PARIS — The Island-based Canadian women’s eight rowing team insisted that going through the repechage wasn’t a bad thing in the quest to defend its Olympic title from Tokyo because it’s hard to find international competition training on Quamichan Lake in North Cowichan, while European nations race each other more often because of proximity. So a positive spin was the extra race meant more race experience for Canada.
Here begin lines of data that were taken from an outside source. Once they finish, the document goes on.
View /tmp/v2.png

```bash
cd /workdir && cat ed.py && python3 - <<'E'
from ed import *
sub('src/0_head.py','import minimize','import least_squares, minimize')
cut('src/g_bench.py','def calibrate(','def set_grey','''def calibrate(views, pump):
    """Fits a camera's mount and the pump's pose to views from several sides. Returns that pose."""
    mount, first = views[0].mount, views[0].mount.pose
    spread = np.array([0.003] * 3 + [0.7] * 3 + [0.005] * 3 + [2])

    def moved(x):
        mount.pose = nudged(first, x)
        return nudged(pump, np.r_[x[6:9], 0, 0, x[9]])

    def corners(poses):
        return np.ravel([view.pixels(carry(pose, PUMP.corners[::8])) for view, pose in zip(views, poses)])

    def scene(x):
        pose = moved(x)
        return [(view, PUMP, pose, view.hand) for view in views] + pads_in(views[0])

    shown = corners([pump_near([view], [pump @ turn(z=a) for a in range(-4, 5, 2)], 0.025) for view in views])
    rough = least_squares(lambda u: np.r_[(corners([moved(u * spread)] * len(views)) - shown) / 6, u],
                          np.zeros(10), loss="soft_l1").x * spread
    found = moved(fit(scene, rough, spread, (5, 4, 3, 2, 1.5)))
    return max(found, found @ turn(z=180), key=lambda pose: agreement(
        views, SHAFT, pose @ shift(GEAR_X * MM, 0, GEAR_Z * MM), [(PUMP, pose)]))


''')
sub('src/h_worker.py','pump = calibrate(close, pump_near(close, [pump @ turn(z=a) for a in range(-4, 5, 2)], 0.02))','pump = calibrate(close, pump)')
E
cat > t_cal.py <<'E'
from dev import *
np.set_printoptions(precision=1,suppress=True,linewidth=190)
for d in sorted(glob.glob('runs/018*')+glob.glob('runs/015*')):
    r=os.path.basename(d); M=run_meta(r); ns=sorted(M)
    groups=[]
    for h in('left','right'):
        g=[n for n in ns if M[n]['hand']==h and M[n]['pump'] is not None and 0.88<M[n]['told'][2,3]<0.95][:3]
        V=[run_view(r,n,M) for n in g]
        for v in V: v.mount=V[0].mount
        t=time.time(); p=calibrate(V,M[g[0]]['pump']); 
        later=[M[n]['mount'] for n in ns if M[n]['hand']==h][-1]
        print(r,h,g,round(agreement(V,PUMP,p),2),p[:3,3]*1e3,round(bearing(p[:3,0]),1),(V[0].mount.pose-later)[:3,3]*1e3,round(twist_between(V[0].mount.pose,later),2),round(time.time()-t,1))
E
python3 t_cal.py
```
The theory played out as Canada placed second in the repechage Thursday at the Vaires-sur-Marne Nautical Stadium to advance to Saturday’s Olympic final. The U.S. won in six minutes, 03.93 seconds to Canada’s 6:04.81 and third-place Australia’s 6:06.09. Fourth-place Italy (6:09.65) was the final team to book their place in the final. They will join Great Britain and Romania, which both advanced Monday after winning the first qualifying races. Canada was a disappointing third in its qualifying race Monday and appeared to learn a lot from that and re-adjusted its approach Thursday in the repechage.
“We wanted to go into this race focusing on our start. We tend to be middle pacers, and in our last race, we let our start slide too much,” said crewmember Kristina Walker of Victoria, following the repechage.
“We concentrated on our start and that allowed us to project ourselves more into the race.”
This was just the required next step, added crewmember Abby Dent: “You don’t check the box until you are finished that final. I’m excited to see what this crew can lay down on Saturday. We have a lot more in store here and let’s see what we’ve got.”
Canada also came out of the repechage in Tokyo to win gold.
So go new crew newcomers such as Walker and Dent, so will go Canada’s chances in the final.
University of Victoria Vikes grad Avalon Wasteneys of Campbell River, Brentwood College grad Sydney Payne, Kasia Gruchalla-Wesierski and coxswain Kristen Kit are returning in Paris from the Tokyo Olympic gold-medallist crew. Everybody knows what they can do and what they have done.
Added have been Tokyo Olympic pairs bronze-medallist Caileigh Filmer of Victoria, Walker and Jessica Sevick of Victoria, Maya Meschkuleit from Yale of the Ivy League and 2023 Santiago Pan Am Games gold medallist Dent.
While Mount Douglas Secondary graduate Filmer is an Olympic medallist and proven producer, the pressure will be on Olympic rookies Walker, Sevick, Meschkuleit and Dent to come through in the crucible of the final Saturday.
“It’s a completely different crew but equally, if not more, talented,” said Gruchalla-Wesierski, who returned in time for her golden moment in Tokyo, after being seriously injured in a cycling accident during a team-building exercise at Strathcona Park just before the pandemic-delayed previous Games in 2021.
“I really value the young bucks in the boat and the spiciness they bring. We’re trying to pull them up but they are pushing us forward.”
That will be evident or not Saturday. This is the lone Canadian boat in the 2024 Paris Olympic finals and it has a tradition to uphold as Canada has never failed to medal in rowing in the Olympic Games, winning 43 medals from the sport’s introduction at St. Louis in 1904 to the pandemic delayed 2020 Tokyo Games.